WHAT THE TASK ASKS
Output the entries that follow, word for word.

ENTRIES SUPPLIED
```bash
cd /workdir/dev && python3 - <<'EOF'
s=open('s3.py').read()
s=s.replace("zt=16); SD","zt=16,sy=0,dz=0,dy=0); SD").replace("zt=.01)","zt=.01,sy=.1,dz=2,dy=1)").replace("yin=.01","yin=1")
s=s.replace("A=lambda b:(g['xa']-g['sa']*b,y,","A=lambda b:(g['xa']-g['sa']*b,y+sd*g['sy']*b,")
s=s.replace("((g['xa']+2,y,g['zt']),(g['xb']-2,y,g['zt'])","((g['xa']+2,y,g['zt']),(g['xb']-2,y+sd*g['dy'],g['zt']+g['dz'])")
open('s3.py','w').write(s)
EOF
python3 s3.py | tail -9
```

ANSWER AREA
```bash
cd /workdir/dev && python3 - <<'EOF'
s=open('s3.py').read()
s=s.replace("zt=16); SD","zt=16,sy=0,dz=0,dy=0); SD").replace("zt=.01)","zt=.01,sy=.1,dz=2,dy=1)").replace("yin=.01","yin=1")
s=s.replace("A=lambda b:(g['xa']-g['sa']*b,y,","A=lambda b:(g['xa']-g['sa']*b,y+sd*g['sy']*b,")
s=s.replace("((g['xa']+2,y,g['zt']),(g['xb']-2,y,g['zt'])","((g['xa']+2,y,g['zt']),(g['xb']-2,y+sd*g['dy'],g['zt']+g['dz'])")
open('s3.py','w').write(s)
EOF
python3 s3.py | tail -9
```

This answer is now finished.